Pido que no me escuchen para ubicarme de un lado o del otro de un debate
inconducente. Pido que se entienda que este texto no se quiere meter adentro de
los debates actuales del activismo organizado feminista (¿abolicionistas o
regulacionistas? ¿radfem o transgénero? Etc). Quiere mostrar que esta forma de
debatir es teóricamente inconducente, políticamente autodestructiva. Quiero
proponer un modo de mirar las cosas que nos permite superar ciertos debates sin
renunciar por eso a considerar sus importantes argumentos.

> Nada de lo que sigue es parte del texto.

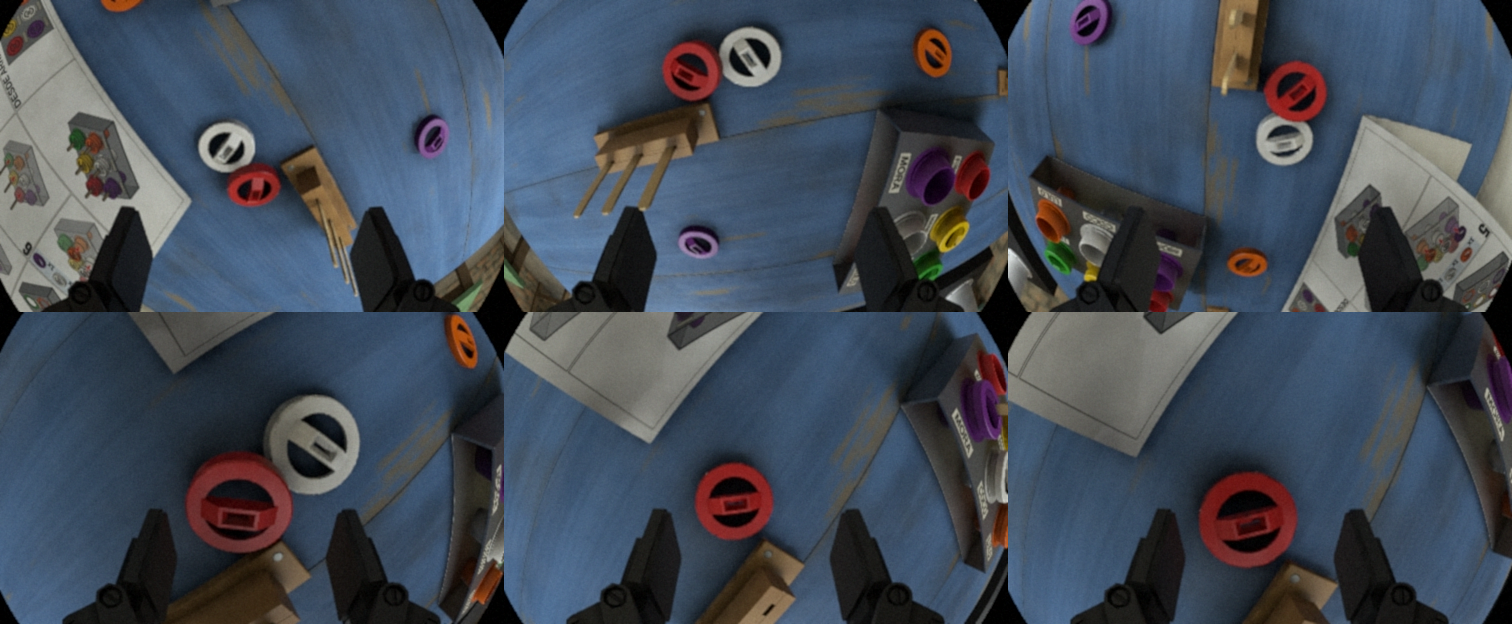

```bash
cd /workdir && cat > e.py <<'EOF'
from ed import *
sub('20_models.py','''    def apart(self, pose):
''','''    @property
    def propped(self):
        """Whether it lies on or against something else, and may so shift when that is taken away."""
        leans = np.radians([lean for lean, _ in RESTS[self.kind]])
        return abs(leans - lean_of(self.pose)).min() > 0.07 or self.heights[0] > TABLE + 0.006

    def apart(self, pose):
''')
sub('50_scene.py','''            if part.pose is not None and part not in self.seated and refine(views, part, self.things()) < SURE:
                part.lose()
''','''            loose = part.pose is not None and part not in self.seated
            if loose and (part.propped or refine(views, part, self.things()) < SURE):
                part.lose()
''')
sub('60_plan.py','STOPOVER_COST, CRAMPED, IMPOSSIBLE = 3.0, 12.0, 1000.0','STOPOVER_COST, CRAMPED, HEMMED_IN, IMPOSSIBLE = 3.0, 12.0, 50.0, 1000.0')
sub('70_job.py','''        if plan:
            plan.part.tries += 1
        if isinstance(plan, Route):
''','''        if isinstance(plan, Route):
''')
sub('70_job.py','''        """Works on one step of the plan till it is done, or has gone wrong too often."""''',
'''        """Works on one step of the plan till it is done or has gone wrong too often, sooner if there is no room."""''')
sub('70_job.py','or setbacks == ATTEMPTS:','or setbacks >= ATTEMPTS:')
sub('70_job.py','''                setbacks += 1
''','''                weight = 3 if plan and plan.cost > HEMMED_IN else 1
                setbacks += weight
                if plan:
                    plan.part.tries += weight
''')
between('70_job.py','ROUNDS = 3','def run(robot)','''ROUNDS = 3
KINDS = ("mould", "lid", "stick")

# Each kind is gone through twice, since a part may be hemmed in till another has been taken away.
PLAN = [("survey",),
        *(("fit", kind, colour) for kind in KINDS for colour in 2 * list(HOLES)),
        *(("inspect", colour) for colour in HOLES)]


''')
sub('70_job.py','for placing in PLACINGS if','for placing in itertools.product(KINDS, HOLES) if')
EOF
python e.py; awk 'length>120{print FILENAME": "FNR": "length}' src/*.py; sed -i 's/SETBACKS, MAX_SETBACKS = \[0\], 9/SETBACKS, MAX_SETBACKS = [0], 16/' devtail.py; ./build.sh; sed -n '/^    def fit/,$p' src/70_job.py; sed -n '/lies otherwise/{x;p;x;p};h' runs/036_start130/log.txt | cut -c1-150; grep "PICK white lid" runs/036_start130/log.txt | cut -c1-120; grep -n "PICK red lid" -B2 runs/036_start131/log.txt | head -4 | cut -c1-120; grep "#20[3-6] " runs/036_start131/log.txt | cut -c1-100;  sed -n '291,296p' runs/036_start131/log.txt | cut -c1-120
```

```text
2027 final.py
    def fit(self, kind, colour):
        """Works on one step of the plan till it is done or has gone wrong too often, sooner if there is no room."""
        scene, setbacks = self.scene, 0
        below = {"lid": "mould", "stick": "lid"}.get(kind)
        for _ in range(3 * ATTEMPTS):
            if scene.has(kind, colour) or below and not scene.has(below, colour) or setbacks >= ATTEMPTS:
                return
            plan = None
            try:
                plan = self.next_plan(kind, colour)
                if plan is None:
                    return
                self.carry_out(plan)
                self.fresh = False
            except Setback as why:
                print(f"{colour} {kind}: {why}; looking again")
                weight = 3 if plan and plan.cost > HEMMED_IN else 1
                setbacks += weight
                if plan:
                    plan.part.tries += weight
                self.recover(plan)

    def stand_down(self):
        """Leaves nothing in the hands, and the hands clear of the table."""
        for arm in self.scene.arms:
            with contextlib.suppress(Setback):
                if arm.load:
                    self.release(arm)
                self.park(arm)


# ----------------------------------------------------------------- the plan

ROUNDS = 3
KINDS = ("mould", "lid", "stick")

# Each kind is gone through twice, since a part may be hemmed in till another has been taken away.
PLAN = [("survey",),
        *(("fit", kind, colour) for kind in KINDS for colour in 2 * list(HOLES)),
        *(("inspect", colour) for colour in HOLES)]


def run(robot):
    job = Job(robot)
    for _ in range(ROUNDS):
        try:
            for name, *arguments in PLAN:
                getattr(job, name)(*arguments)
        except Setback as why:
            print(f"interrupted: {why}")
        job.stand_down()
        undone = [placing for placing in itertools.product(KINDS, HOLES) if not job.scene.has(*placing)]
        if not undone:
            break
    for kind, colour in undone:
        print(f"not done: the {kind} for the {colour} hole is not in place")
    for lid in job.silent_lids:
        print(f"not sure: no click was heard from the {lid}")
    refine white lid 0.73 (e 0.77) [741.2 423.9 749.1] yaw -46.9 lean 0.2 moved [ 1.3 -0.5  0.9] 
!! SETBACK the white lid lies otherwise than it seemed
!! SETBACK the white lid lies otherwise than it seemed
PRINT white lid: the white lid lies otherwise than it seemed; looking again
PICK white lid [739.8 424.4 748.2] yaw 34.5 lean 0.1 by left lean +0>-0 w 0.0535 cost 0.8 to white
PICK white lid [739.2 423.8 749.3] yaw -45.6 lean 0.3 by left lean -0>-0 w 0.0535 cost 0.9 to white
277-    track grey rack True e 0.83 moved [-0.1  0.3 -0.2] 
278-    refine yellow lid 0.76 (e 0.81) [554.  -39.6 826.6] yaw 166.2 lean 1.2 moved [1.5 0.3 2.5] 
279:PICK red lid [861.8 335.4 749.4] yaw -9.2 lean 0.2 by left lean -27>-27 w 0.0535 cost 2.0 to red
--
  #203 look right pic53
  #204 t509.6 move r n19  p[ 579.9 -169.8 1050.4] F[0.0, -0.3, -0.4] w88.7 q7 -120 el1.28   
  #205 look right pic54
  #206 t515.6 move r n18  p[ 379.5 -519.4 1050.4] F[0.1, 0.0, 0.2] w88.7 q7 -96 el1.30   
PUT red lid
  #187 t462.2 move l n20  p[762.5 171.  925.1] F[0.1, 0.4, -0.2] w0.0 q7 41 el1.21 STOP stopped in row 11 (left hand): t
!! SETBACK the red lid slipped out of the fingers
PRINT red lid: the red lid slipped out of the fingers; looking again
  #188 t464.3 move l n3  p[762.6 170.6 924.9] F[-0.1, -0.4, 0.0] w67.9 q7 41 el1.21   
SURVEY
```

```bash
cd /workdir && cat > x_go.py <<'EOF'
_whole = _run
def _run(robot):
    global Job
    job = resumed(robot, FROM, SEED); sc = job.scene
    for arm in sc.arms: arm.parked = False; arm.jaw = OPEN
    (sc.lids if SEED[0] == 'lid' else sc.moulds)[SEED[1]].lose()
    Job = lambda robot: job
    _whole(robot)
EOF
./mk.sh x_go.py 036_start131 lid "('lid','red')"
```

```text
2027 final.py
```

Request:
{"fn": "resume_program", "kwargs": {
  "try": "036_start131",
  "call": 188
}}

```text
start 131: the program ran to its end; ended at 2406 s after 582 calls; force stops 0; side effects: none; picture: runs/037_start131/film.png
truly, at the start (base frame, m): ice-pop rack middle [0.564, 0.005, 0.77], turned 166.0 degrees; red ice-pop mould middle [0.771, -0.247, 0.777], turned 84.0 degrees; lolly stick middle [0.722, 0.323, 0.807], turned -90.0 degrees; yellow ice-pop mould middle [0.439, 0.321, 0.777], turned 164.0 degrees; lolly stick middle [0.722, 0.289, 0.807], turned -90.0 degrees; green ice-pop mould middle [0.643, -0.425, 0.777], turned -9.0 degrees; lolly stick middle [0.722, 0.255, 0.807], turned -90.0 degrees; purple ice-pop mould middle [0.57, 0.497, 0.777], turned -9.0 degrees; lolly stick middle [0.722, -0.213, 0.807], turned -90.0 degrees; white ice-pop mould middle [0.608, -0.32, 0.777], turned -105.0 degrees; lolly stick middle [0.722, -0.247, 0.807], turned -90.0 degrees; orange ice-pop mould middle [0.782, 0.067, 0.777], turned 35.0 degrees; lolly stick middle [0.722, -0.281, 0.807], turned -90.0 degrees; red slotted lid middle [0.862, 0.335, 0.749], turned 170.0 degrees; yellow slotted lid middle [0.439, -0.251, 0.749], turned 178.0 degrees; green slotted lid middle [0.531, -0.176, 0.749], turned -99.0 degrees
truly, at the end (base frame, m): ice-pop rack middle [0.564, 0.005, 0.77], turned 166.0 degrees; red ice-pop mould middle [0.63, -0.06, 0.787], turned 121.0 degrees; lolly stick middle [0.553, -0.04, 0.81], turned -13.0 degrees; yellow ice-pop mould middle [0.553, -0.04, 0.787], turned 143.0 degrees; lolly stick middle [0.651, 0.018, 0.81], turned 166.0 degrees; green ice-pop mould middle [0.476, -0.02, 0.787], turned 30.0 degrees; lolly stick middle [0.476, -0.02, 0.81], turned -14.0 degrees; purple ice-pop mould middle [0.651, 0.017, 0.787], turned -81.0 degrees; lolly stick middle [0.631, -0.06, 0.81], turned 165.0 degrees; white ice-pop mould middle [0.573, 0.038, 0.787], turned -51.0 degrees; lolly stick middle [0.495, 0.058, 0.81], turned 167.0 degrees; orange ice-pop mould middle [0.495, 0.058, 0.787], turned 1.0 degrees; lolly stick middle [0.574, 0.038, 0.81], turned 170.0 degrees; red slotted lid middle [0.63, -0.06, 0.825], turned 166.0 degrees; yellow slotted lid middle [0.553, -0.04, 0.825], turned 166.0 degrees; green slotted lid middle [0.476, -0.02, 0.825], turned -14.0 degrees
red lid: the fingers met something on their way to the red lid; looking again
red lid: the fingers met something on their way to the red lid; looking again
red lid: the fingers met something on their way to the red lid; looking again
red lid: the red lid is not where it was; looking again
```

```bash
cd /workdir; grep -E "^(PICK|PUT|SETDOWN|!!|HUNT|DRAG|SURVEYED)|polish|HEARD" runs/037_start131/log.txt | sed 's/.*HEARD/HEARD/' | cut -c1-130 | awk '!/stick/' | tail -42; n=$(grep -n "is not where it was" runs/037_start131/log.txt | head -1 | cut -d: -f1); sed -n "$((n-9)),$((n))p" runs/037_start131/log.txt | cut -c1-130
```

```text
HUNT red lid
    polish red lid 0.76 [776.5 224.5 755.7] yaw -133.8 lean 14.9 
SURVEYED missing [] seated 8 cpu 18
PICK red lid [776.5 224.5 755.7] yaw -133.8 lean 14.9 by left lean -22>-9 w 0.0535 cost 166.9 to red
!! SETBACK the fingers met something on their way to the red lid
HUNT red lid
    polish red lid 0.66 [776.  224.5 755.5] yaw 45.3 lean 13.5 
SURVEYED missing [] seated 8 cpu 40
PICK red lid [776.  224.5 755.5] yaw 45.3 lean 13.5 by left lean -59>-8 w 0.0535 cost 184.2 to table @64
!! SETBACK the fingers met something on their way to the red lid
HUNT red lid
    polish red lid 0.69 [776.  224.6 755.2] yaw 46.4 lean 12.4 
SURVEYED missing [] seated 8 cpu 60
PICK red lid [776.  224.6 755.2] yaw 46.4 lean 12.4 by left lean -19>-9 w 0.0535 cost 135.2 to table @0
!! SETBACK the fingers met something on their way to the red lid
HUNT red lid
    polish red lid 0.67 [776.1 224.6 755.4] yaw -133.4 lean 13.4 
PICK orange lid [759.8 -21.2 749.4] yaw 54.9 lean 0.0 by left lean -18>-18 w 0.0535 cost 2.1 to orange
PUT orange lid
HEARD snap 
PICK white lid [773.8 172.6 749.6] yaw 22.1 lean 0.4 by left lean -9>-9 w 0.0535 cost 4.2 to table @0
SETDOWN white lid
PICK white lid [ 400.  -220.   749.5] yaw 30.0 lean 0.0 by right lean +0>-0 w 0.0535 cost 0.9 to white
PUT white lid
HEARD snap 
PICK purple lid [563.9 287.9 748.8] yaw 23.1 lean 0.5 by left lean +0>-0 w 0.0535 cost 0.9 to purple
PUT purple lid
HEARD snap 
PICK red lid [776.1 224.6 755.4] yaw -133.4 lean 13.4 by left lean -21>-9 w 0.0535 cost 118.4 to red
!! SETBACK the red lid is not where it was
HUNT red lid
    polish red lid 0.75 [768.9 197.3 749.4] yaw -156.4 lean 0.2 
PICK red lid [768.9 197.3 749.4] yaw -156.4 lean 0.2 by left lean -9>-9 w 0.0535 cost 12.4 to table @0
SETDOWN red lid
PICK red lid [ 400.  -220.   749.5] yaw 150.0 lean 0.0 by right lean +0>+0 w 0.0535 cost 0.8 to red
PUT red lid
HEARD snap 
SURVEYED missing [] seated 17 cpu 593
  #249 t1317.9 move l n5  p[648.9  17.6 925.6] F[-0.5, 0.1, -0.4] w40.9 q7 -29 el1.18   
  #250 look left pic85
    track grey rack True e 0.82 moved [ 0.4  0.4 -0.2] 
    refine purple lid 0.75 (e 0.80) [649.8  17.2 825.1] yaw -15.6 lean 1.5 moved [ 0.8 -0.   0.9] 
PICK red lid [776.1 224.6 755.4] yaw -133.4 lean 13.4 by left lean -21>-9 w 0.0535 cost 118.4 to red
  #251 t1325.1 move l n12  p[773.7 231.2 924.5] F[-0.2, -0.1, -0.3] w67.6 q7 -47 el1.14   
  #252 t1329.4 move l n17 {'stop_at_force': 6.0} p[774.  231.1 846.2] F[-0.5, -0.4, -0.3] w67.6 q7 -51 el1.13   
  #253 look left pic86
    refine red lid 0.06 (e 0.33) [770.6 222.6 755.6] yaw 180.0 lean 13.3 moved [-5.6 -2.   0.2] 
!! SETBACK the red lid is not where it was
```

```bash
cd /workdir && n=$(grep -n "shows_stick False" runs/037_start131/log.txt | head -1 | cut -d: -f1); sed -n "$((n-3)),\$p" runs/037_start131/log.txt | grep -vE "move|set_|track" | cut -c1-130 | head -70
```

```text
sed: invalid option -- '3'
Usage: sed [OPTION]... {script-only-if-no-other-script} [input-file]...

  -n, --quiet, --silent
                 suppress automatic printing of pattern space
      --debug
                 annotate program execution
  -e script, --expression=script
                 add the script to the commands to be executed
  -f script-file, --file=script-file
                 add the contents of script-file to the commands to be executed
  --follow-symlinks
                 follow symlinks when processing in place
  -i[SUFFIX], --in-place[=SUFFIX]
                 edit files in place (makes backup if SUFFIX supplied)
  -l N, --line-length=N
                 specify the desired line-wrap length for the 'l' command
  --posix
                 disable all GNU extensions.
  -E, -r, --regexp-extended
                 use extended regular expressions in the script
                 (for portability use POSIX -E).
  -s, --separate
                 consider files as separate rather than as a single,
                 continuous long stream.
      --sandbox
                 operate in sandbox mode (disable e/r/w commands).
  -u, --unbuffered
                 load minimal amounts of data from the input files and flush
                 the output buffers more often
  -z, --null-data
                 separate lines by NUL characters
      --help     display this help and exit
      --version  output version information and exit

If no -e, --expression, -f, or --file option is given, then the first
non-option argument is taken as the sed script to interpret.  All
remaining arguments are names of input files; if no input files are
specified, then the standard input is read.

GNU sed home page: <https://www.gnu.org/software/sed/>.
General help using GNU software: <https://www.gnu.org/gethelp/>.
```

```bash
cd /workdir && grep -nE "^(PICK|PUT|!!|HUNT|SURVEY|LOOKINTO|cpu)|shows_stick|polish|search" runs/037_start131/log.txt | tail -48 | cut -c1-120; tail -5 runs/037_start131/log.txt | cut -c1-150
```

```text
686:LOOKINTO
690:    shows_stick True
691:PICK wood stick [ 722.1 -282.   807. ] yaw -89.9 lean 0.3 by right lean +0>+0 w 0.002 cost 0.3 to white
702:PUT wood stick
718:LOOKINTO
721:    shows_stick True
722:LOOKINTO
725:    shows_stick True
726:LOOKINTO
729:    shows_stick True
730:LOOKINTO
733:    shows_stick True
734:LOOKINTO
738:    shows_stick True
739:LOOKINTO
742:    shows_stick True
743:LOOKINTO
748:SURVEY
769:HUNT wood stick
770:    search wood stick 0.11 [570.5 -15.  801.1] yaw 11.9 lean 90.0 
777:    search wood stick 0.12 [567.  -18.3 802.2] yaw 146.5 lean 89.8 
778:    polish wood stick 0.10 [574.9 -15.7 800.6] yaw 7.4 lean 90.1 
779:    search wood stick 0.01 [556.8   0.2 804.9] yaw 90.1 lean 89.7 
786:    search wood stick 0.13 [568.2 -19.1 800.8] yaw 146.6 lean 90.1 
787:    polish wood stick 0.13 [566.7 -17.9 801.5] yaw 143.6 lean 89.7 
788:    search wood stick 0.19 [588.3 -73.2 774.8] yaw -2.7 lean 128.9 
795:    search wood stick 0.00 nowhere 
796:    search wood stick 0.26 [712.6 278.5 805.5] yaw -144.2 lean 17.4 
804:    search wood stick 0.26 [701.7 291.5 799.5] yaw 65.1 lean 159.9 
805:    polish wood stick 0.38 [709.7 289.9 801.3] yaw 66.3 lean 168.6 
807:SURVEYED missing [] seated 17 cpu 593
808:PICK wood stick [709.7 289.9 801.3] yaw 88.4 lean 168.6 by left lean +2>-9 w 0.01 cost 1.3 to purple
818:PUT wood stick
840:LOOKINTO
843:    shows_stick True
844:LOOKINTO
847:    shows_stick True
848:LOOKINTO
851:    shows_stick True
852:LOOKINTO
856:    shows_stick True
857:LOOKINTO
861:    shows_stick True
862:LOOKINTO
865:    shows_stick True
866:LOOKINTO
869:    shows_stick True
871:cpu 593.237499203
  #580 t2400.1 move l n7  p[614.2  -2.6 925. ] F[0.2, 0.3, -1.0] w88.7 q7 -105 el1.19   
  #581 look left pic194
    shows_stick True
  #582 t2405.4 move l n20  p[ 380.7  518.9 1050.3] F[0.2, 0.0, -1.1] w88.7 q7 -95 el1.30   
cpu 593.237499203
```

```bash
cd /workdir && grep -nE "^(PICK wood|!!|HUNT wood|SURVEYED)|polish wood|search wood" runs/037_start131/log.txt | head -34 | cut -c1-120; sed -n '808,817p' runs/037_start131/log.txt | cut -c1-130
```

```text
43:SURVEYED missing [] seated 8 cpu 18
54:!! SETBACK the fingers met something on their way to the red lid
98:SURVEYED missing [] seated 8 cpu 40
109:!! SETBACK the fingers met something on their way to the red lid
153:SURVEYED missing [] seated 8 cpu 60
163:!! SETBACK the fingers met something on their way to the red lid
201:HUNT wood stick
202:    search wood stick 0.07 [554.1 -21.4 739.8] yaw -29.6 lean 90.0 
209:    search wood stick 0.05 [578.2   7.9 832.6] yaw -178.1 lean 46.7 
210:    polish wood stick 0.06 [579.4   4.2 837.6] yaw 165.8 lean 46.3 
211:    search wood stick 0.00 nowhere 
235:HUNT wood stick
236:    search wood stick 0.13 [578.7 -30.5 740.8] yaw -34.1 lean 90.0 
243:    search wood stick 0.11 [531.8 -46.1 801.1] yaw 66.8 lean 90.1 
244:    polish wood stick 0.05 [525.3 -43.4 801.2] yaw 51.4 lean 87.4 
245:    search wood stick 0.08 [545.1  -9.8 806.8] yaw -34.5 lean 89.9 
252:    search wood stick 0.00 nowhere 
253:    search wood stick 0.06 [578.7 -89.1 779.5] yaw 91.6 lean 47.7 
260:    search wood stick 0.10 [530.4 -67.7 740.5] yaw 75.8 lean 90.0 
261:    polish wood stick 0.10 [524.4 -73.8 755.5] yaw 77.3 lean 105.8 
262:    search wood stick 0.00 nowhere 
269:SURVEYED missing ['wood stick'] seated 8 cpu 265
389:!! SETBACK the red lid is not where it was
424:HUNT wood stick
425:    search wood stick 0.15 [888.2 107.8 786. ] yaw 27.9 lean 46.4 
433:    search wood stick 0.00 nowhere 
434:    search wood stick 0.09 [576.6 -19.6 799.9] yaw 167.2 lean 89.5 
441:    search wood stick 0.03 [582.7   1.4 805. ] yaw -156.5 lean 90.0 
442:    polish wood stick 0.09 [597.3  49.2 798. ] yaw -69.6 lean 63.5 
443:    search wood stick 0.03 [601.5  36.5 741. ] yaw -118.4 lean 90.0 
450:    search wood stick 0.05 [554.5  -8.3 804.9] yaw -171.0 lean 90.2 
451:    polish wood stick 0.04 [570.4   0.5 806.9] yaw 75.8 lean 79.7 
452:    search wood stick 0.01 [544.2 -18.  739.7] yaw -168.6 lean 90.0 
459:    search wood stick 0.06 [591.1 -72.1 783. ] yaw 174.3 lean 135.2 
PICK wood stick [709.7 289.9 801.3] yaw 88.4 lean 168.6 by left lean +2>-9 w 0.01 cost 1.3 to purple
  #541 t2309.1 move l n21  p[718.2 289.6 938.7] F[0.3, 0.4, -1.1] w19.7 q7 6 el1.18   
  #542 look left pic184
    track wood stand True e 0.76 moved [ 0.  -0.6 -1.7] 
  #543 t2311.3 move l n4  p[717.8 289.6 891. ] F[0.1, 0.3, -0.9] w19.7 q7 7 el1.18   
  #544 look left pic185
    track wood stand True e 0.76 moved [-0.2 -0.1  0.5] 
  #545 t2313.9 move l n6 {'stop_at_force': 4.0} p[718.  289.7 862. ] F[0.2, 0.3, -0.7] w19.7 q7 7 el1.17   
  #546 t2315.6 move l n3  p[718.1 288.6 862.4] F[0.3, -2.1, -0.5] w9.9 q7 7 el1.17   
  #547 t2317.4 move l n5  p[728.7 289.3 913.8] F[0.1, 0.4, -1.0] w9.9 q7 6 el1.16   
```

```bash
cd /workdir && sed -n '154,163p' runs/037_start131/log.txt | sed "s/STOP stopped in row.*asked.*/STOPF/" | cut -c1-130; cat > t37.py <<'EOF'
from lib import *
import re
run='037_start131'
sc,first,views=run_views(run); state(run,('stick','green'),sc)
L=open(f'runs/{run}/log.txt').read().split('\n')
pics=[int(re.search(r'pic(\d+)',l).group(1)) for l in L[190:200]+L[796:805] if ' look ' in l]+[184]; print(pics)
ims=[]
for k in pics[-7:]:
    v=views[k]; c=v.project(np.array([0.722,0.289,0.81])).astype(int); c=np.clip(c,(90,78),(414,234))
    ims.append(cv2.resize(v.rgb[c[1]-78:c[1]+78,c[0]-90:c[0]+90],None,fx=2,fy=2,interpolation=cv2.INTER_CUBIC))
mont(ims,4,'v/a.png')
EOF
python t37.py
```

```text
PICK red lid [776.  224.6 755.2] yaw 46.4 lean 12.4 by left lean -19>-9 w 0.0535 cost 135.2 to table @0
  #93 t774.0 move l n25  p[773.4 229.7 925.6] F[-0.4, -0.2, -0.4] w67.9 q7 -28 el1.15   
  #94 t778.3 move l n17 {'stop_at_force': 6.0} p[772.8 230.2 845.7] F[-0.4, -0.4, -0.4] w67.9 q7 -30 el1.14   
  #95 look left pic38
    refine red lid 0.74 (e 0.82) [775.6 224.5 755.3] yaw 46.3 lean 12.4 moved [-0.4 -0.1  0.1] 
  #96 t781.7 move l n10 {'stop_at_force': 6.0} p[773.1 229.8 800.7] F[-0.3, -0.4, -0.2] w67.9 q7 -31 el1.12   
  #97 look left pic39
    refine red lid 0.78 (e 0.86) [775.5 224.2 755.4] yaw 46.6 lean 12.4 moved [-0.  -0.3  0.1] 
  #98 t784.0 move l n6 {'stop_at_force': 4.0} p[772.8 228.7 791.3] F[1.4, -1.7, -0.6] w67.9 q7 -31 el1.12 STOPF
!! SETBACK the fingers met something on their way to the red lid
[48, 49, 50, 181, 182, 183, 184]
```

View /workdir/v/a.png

Para poder argumentar voy a proponer en este momento una primera hipótesis
teórica (ampliamente desarrollada en Otro Logos…) acerca de la relación
entre las palabras y las cosas, los discursos y los cuerpos, la cultura y la
naturaleza y, claro, el género y el sexo. Todas estas categorías en definitiva
reproducen esta misma dupla que llamaré, a partir de ahora, semiosis y
no-semiosis. ¡Hay que salir de esta dupla como términos que piden una
alternativa! Porque no construyen una alternativa, describen una simultánea
realidad. La relación que propongo no es mía, la elabora el marxista galés
Raymond Williams en una obra cumbre, Marxismo y Literatura: es obvio que la
no semiosis es material pero se consideró erróneamente que la semiosis
no lo era. Sin embargo, una piedra en la cabeza hiere o mata pero también una
palabra puede provocar un paro cardíaco; tocar un cuerpo puede excitarlo y
lubricarlo pero también lo logran una frase, una imagen. Es decir: los signos
también son materiales. Por eso propongo que hay materia en lo semiótico y lo
no-semiótico. Los signos son materiales -lo entendió bien Voloshinov-, sólo que
de una materialidad específica, completamente diferente de la de la piedra o
la piel. 7 Dos formas de materialidad irreductibles una a la otra porque nunca se
funden, propone Williams, pero dos materias al fin, que se conforman
mutuamente. Y está es la clave: si bien hubo vida orgánica y cuerpos
pre-humanos que inventaron los signos (y en ese sentido la materia no semiótica
es la originaria), una vez que hay humanidad -es decir, lenguaje-, éste es
conformador también de la materia no semiótica y que el origen sea el otro no
explica demasiado.
La ideología patriarcal, por ejemplo, produce cuerpos femeninos que se torturan
con cera caliente entre las piernas para arrancarse el vello y en ese sentido
modifica lo no semiótico (al punto en que el vello se encarna y hasta infecta, o
deja de crecer, por ejemplo); profesiones como la de modelo, corista o
prostituta existen porque la ideología patriarcal hace de las mujeres un objeto,
pero por eso estas profesionales pueden agremiarse, juntar dinero y verbigracia
construir un edificio para su sindicato, lo que genera trabajos concretos a
albañiles y agrega a la materialidad no semiótica urbana un lugar que antes no
existía.
Es decir: una vez iniciado el infinito círculo donde la no semiosis produce
semiosis y la semiosis produce no semiosis, ningún hecho humano, absolutamente
ninguno, puede entenderse de verdad negando uno de los términos para privilegiar
el otro. Ese es el binarismo más peligroso. Filosófica, teórica, existencial y
políticamente atroz. No hay nada peor que entender a la materialidad semiótica y
a la no semiótica como opuestos donde uno invalida al otro, como suelen
entenderse estos pares:
Fíjense que entre estos pares están también sexo y género, cuerpo y discurso. La
tendencia del pensamiento binario es preguntarse cuál término, en cada uno de
estos pares, es el primero, el que explica, el que degrada al otro, cuál el
supremo y cuál el subordinado. Es evidente que en todos los pares se repite la
relación entre dos materialidades diferentes: semiosis y no semiosis, y
pareciera que eso, la coexistencia tensa de dos diferencias que inciden e
importan simultáneamente es lo que no se puede tolerar. Pareciera que cuando
hay dos diferentes, uno tiene que estar primero, uno debe invalidar al otro.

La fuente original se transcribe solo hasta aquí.